By W. Kent Olson, Special to the BDN
Bangor Daily News op-ed
He governs some of the people some of the time, takes a taxpayer salary all of the time, and steps away from lecterns, meetings, commissions, swearings-in, state-of-the-state addresses whenever moved to make a pointless point or is slighted, always whining, seething or both. He calls it “People before Politics.” Others call it petulance before professionalism.
Insolence, ignorance, immaturity — not his fault. An impudent press provokes it. (Especially the Bangor Deadly News.)
We pay LePage $70,000, subsidize his housing, the Blaine mansion, but he specifies the circumstances under which he might act as a chief executive. He treats the governorship like a no-show job.
Legislature, how about docking his pay for nonperformance of duty?
In the latest insult to his office (let us count the ways), he takes arms against the Natural Resources Council of Maine, the muscled, adept, 57-year-old environmental organization that has worked Augusta politics 10 times longer than he has.
NRCM is a pack of druids, in LePage’s mind. Druids eat people and worship trees. Druids threaten Maine more than heroin does, or labor murals, national parks for the economically distressed, solar, transgender bathrooms, land bonds.
As MPBN reported on the Republican state convention, held last month in Bangor, “Gov. Paul LePage energized the crowd with a fiery speech blasting Democrats, the Natural Resources Council of Maine, an environmental advocacy group, and the progressive group, the Maine People’s Alliance.
“‘Not only are they the enemies,’ he said, ‘they intimidate. They will do and say anything.

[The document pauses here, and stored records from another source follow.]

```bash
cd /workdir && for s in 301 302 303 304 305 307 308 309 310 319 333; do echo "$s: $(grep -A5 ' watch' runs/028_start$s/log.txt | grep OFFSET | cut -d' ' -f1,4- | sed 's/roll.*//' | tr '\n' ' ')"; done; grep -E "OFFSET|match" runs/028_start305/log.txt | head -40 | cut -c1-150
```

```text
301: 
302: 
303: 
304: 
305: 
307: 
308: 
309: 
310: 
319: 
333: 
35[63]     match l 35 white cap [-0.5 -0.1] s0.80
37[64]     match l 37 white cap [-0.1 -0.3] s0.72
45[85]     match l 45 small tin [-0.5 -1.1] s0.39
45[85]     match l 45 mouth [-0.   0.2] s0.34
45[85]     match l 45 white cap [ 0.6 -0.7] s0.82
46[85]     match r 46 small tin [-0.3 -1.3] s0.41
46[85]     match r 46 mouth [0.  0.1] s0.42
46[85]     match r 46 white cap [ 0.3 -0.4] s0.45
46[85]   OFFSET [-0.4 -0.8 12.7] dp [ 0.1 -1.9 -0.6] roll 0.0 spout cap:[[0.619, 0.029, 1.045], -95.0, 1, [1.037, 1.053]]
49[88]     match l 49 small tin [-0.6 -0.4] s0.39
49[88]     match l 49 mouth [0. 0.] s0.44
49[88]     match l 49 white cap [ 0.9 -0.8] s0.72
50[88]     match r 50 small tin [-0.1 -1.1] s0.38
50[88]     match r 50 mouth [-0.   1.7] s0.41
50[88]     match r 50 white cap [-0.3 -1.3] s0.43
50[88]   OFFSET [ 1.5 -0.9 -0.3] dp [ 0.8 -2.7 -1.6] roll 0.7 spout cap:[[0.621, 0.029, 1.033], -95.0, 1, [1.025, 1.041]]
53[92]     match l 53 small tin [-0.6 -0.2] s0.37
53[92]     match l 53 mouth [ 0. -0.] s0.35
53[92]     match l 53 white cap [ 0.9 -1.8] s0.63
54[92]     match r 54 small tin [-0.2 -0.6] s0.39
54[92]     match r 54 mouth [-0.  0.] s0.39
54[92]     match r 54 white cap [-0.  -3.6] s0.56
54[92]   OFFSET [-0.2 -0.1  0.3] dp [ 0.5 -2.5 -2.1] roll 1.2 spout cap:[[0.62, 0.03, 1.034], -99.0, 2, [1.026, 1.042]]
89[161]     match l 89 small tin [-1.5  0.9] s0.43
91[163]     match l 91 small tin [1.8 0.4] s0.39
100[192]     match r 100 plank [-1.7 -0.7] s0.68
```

They lie through their teeth, and they scare Republicans in election years because they gang up on people.’
“‘This summer, you are going to hear an awful lot about a little war that is developing between one governor and a whole lot of rich nonprofits around the state of Maine,’ he said, ‘because the Natural Resources Council of Maine has got to go.’”
Shall I bring a baseball bat to the little war, or just my toe-nail clippers?
Regardless, we kneel. Count on a gang of grossly wealthy NRCM members showing. I’ll be among them. Plus, NRCM staff — khaki-clad, over-pedigreed, overpaid trust fund babies born with silver snail-darters in their mouths.
My teeth are terminal, sir, gums bled out from lying. I regret intimidating the Republican Party. NRCM’s executive director forced me to. So I swear truth to you: The prospect of fighting an actual governor, even a part-timer — Maine’s best current governor — makes me wanna scurry to Jonesport, hide in Grampy Earl’s bait barrel.
To echo Nixon: I could do that, but it would be wrong.
So name the time, place, weaponry. I’ll be there, though bloody visions tremble my bones.
You call us foes. I confess perverse pride. Nixon omitted me, a small tater, from his enemies list. Now I’m richer than Trump and Roxanne combined and make your list! (You included me, sir, right?The guy who bankrolled NRCM’s half-billion-dollar war chest?) Nice to be recognized.
Your war declaration sparked donations. Millions from biggies like me, lotsa pennies from the little people, the teeny-weeny sliver of a mini-minority of NRCM’s mega-elitist membership.
Please crank up the bellicosity. Though richer than Croesus, NRCM needs more money. That — not nature-saving — is what it’s about, as you say. (Ka-ching!)
The membership agrees “NRCM has got to go.” After you part the waters, my Lord, I’ll lead the exodus. Please allow us to evacuate women, children and cross-dressers before you start the pogrom. They’ll take the Rockland ferry. Will Vinalhaven accept all 16,000 of us?
I have a pup tent, O Captain my Captain, so don’t worry about me.
Oh, does the state reimburse moving expenses?
Here’s how we minimize battlefield blood, sir. You show up with your team, I with mine … accompanied by the big bad boneheaded anti-LePage media. Meaning: You’ll instantly quit and kvetch your chauffeured way to Augusta, where the brave Legislature will ding your paycheck for yet another of your lazy derelictions.
(You and I agree: Public dolees should work, especially ones living in government housing. So man up.)
Outcome: NRCM declares victory, lives to fight another day, a richer one.
You’ll recognize me in the trenches, sir: A 69-year-old wearing a knee brace, tri-focals, Groucho mask and a druid costume, smoking a cheroot, quaking like an aspen … and laughing like a loon.
Go easy, Your Majesty. We fall on our swords at your merest gesture.
And if you don’t show at all, worry not. Maine understands.
W. Kent Olson observes politics and other subjects from Down East Maine. His opinions are his own.